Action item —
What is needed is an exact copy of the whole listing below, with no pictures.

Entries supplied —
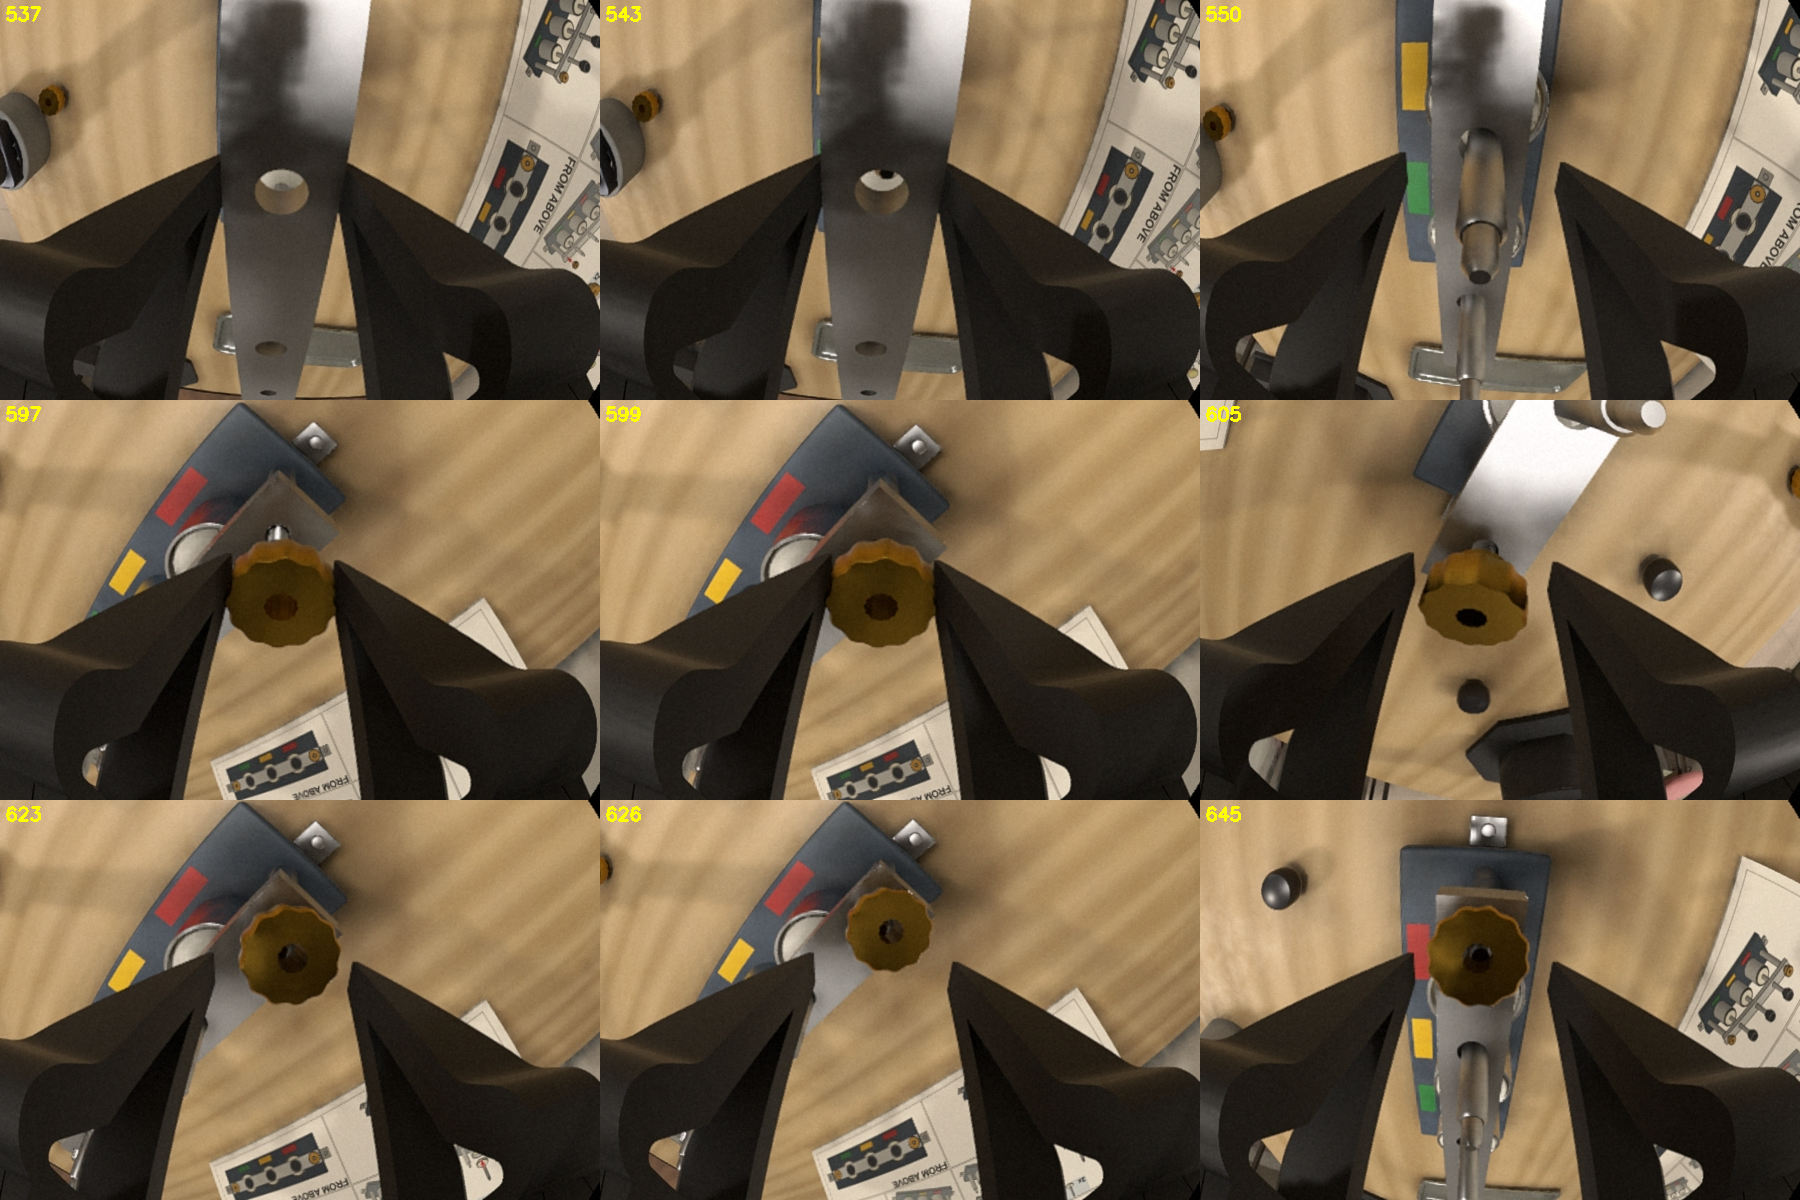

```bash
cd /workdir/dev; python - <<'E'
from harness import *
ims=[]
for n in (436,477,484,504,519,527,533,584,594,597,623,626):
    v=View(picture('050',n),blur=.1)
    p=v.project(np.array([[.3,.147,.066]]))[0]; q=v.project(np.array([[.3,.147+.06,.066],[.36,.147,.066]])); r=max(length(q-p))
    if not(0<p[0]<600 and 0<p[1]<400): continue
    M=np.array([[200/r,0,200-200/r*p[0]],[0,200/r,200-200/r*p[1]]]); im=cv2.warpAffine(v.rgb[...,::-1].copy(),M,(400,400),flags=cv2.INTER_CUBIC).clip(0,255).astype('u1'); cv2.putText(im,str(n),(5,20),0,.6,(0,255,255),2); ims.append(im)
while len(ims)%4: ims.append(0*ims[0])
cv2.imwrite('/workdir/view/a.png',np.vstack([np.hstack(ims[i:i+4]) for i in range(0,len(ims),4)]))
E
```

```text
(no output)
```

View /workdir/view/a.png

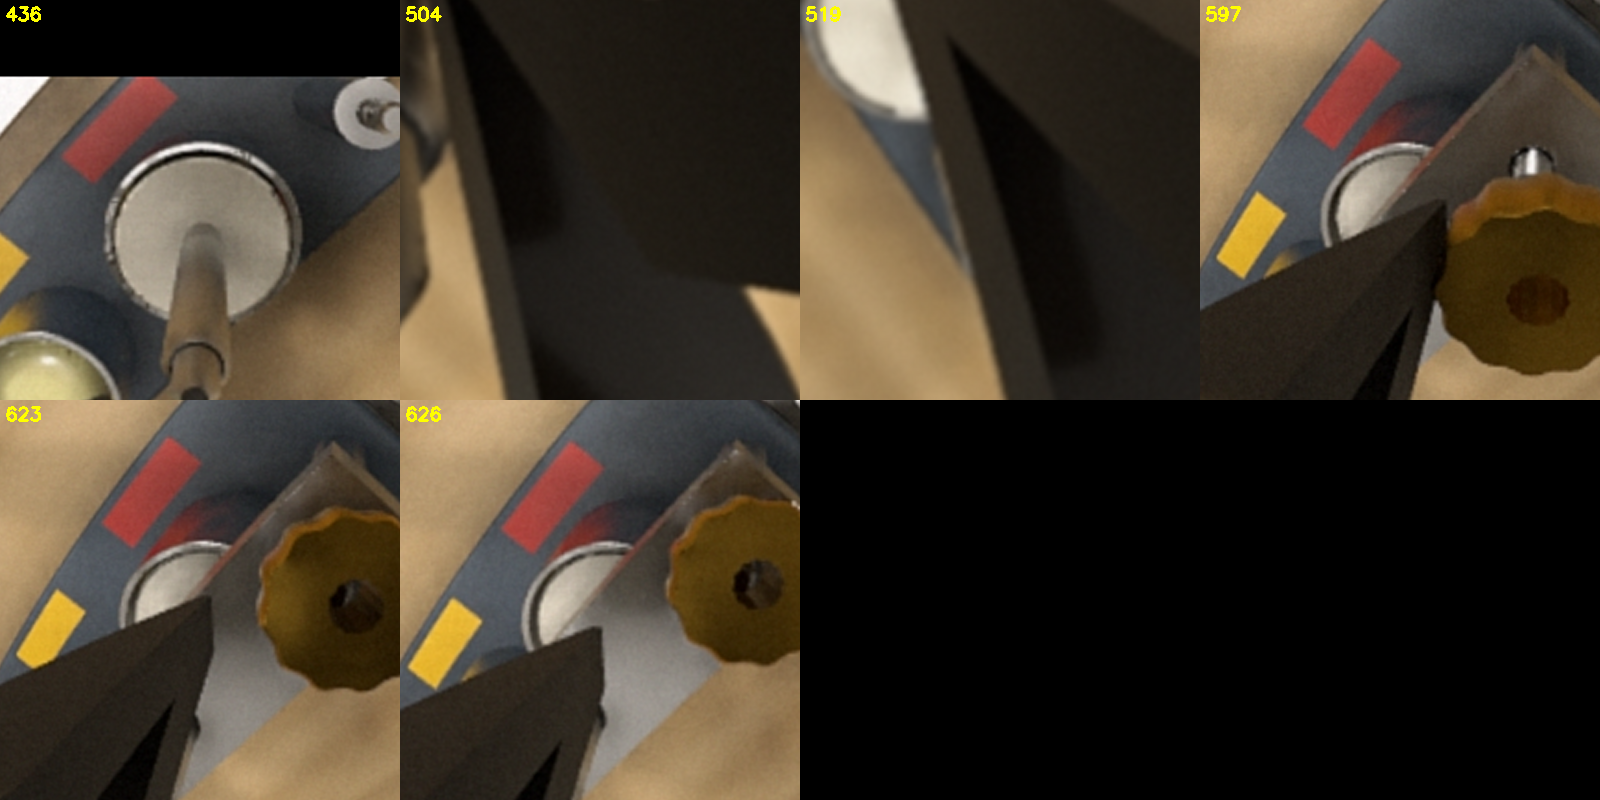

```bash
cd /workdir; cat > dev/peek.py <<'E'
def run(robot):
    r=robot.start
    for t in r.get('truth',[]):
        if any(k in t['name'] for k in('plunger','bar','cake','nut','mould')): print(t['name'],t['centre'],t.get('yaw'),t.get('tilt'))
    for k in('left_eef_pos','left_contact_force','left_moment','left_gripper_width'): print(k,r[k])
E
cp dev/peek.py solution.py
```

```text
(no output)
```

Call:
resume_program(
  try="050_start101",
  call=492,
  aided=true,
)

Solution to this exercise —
```bash
cd /workdir/dev; python - <<'E'
from harness import *
ims=[]
for n in (436,477,484,504,519,527,533,584,594,597,623,626):
    v=View(picture('050',n),blur=.1)
    p=v.project(np.array([[.3,.147,.066]]))[0]; q=v.project(np.array([[.3,.147+.06,.066],[.36,.147,.066]])); r=max(length(q-p))
    if not(0<p[0]<600 and 0<p[1]<400): continue
    M=np.array([[200/r,0,200-200/r*p[0]],[0,200/r,200-200/r*p[1]]]); im=cv2.warpAffine(v.rgb[...,::-1].copy(),M,(400,400),flags=cv2.INTER_CUBIC).clip(0,255).astype('u1'); cv2.putText(im,str(n),(5,20),0,.6,(0,255,255),2); ims.append(im)
while len(ims)%4: ims.append(0*ims[0])
cv2.imwrite('/workdir/view/a.png',np.vstack([np.hstack(ims[i:i+4]) for i in range(0,len(ims),4)]))
E
```

```text
(no output)
```

View /workdir/view/a.png


```bash
cd /workdir; cat > dev/peek.py <<'E'
def run(robot):
    r=robot.start
    for t in r.get('truth',[]):
        if any(k in t['name'] for k in('plunger','bar','cake','nut','mould')): print(t['name'],t['centre'],t.get('yaw'),t.get('tilt'))
    for k in('left_eef_pos','left_contact_force','left_moment','left_gripper_width'): print(k,r[k])
E
cp dev/peek.py solution.py
```

```text
(no output)
```

Call:
resume_program(
  try="050_start101",
  call=492,
  aided=true,
)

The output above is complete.